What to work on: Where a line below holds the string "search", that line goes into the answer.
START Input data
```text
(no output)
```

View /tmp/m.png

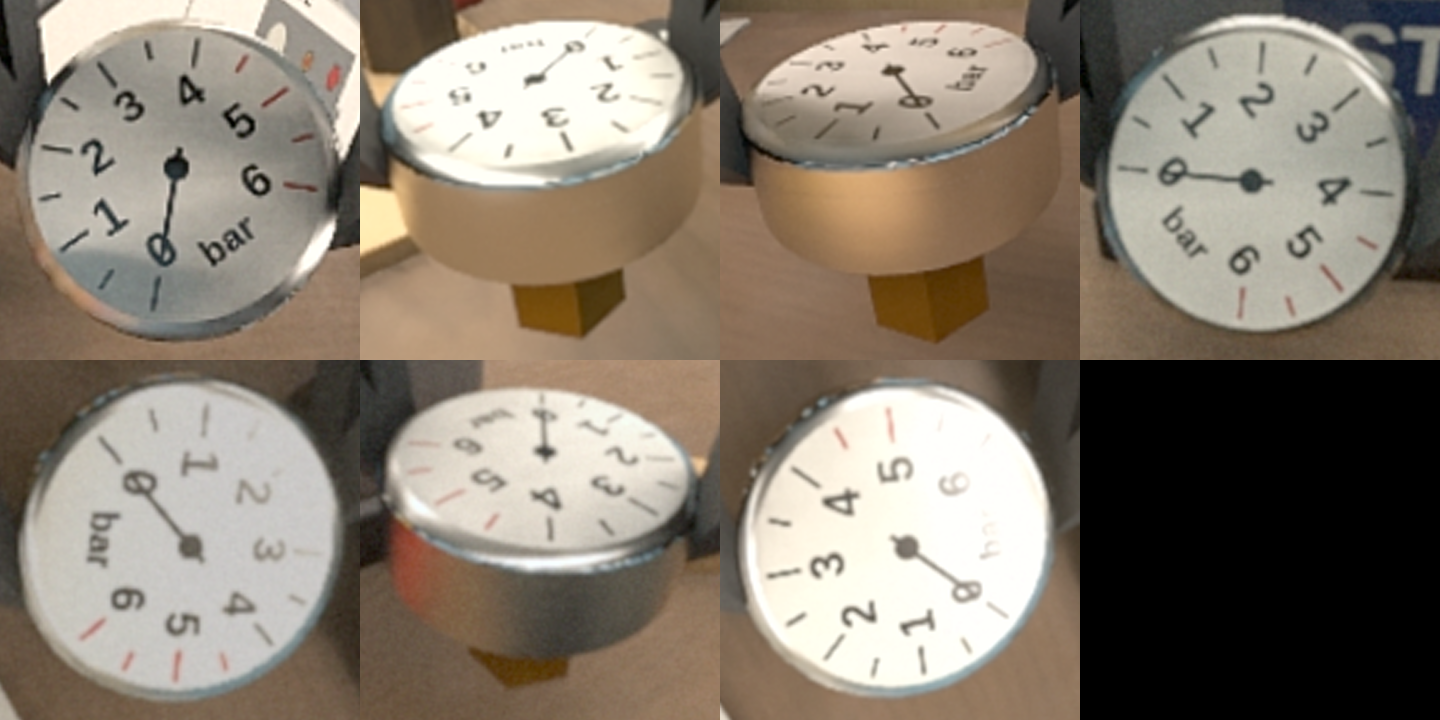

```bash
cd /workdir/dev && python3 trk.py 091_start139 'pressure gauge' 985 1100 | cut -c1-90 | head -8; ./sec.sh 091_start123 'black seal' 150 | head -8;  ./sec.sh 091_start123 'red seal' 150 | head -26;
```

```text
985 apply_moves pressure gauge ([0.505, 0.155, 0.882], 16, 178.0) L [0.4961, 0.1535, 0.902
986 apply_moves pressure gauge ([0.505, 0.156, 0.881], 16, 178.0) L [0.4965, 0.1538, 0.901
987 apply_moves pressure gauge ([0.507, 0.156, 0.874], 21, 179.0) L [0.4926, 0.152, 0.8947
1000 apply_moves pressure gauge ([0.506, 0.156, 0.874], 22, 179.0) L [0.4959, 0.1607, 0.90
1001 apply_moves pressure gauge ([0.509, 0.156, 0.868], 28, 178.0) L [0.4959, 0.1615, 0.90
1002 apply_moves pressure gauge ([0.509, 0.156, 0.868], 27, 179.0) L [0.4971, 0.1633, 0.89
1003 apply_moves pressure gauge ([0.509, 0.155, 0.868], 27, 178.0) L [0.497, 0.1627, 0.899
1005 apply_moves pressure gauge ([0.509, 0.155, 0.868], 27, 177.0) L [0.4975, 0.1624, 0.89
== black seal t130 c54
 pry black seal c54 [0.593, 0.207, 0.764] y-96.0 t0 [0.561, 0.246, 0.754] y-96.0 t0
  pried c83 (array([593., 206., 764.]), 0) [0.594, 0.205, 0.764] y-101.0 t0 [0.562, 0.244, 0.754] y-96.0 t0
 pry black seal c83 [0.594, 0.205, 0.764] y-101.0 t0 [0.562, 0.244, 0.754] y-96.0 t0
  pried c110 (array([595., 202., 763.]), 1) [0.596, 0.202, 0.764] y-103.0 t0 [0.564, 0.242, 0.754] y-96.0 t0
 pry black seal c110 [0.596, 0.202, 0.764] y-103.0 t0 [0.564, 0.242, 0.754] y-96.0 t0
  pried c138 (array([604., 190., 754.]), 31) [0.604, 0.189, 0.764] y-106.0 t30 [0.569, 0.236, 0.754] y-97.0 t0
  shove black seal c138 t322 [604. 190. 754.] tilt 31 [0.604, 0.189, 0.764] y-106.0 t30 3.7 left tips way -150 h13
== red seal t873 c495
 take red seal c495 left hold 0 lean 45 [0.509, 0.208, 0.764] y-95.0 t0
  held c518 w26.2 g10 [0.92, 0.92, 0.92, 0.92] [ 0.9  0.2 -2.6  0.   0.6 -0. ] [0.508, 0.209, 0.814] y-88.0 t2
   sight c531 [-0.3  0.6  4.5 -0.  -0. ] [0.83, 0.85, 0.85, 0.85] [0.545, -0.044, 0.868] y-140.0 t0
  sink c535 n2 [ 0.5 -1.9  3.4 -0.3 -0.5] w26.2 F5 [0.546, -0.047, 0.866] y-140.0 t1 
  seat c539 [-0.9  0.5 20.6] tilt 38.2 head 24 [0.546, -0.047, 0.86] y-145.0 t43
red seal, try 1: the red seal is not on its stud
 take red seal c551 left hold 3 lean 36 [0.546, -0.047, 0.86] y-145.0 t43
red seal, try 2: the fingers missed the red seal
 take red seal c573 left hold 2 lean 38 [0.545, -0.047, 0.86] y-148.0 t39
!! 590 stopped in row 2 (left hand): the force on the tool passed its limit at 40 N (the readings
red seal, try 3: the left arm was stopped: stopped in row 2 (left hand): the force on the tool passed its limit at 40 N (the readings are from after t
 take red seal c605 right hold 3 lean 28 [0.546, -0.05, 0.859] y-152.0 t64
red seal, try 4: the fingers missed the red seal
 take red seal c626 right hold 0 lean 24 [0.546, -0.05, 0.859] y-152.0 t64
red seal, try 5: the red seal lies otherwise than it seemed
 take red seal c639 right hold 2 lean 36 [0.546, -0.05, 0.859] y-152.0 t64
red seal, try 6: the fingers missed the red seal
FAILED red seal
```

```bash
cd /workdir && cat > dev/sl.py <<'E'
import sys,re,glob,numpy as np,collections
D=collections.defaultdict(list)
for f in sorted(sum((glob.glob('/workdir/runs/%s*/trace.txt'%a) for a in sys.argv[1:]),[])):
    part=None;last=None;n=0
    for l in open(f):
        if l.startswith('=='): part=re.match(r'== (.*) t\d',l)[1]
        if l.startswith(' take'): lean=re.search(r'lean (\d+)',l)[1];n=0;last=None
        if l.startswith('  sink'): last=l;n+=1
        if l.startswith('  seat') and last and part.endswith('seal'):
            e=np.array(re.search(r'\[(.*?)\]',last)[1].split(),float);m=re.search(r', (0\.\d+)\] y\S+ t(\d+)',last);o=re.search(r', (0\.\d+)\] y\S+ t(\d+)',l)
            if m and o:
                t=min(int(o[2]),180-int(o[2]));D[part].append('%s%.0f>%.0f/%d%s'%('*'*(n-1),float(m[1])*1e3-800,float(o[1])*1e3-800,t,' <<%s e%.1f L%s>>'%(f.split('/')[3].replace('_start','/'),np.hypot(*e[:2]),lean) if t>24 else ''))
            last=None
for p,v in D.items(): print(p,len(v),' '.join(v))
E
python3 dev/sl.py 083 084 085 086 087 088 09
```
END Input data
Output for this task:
        if l.startswith(' take'): lean=re.search(r'lean (\d+)',l)[1];n=0;last=None
            e=np.array(re.search(r'\[(.*?)\]',last)[1].split(),float);m=re.search(r', (0\.\d+)\] y\S+ t(\d+)',last);o=re.search(r', (0\.\d+)\] y\S+ t(\d+)',l)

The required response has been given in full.